To solve the problem, we need to determine how much water should be added to a 200 ml solution of a radioactive substance so that its activity per ml falls to \( \frac{x}{20} \) after 4 half-lives. ### Step-by-step Solution: 1. **Determine Initial Activity:** The initial activity of the solution can be calculated as: \[ \text{Initial Activity} = \text{Volume} \times \text{Activity per ml} = 200 \, \text{ml} \times x = 200x \] **Hint:** Remember that the total activity is the product of the volume of the solution and the activity per unit volume. 2. **Determine Final Activity After 4 Half-Lives:** After 4 half-lives, the activity can be expressed using the formula: \[ A = A_0 \left( \frac{1}{2} \right)^n \] where \( A_0 \) is the initial activity, \( n \) is the number of half-lives, and \( A \) is the final activity. Here, \( n = 4 \): \[ A = 200x \left( \frac{1}{2} \right)^4 = 200x \times \frac{1}{16} = \frac{200x}{16} = 12.5x \] **Hint:** The activity decreases exponentially with each half-life, so use the half-life formula to find the final activity. 3. **Set Up the Equation for Final Activity:** We know that the final activity per ml after dilution is \( \frac{x}{20} \).

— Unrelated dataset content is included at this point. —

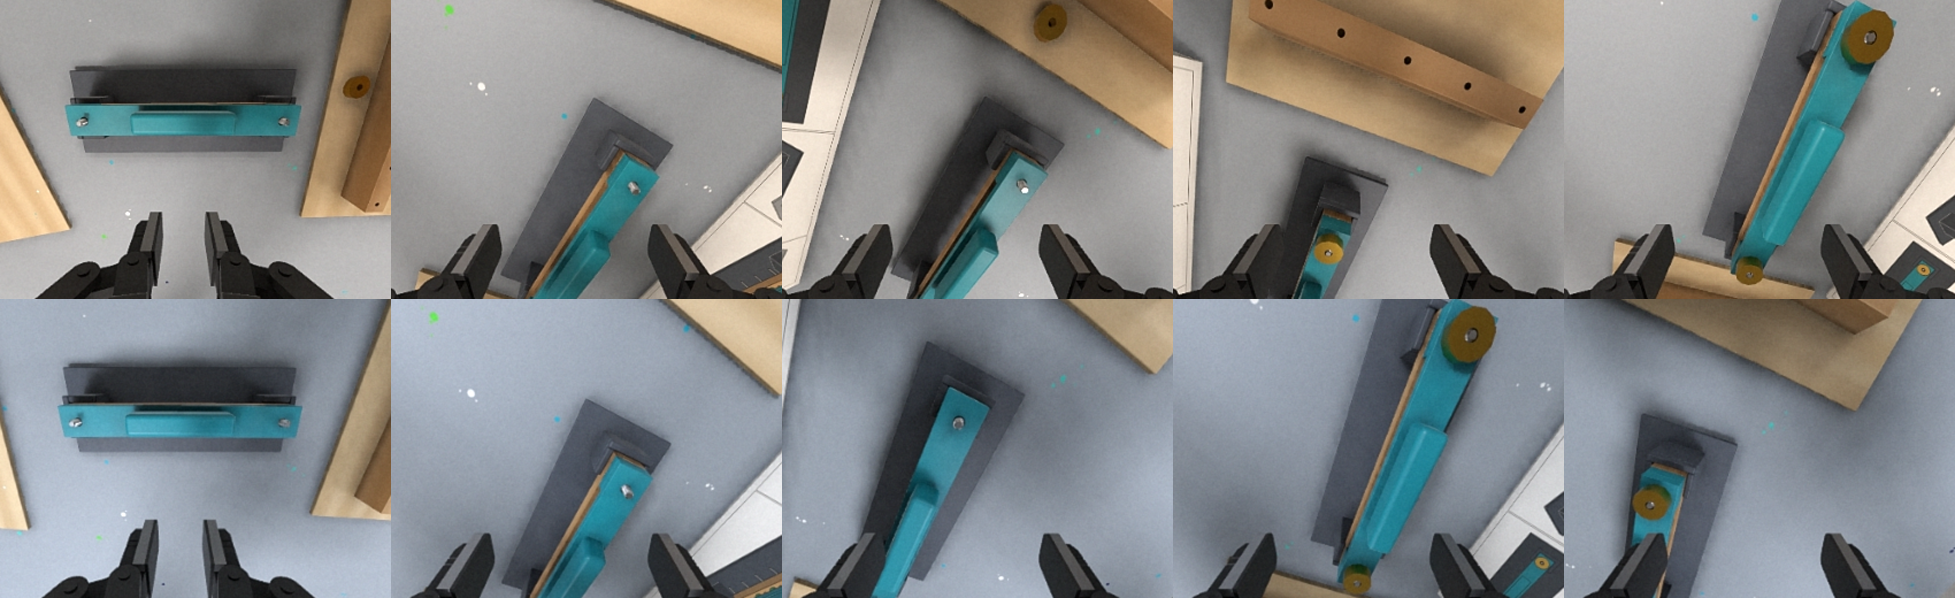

If we denote the final volume of the solution as \( V \), then: \[ \text{Final Activity} = V \times \frac{x}{20} \] Setting the two expressions for final activity equal gives: \[ V \times \frac{x}{20} = 12.5x \] **Hint:** Equate the expression for final activity derived from the half-life decay to the diluted activity expression. 4. **Solve for Final Volume \( V \):** Dividing both sides by \( x \) (assuming \( x \neq 0 \)): \[ V \times \frac{1}{20} = 12.5 \implies V = 12.5 \times 20 = 250 \, \text{ml} \] **Hint:** When solving for \( V \), ensure to isolate it properly by multiplying both sides by 20. 5. **Calculate the Volume of Water to be Added:** The amount of water to be added is the difference between the final volume and the initial volume: \[ \text{Volume of Water} = V - \text{Initial Volume} = 250 \, \text{ml} - 200 \, \text{ml} = 50 \, \text{ml} \] **Hint:** The volume of water added is simply the final volume minus the initial volume. ### Final Answer: The amount of water that must be added is **50 ml**.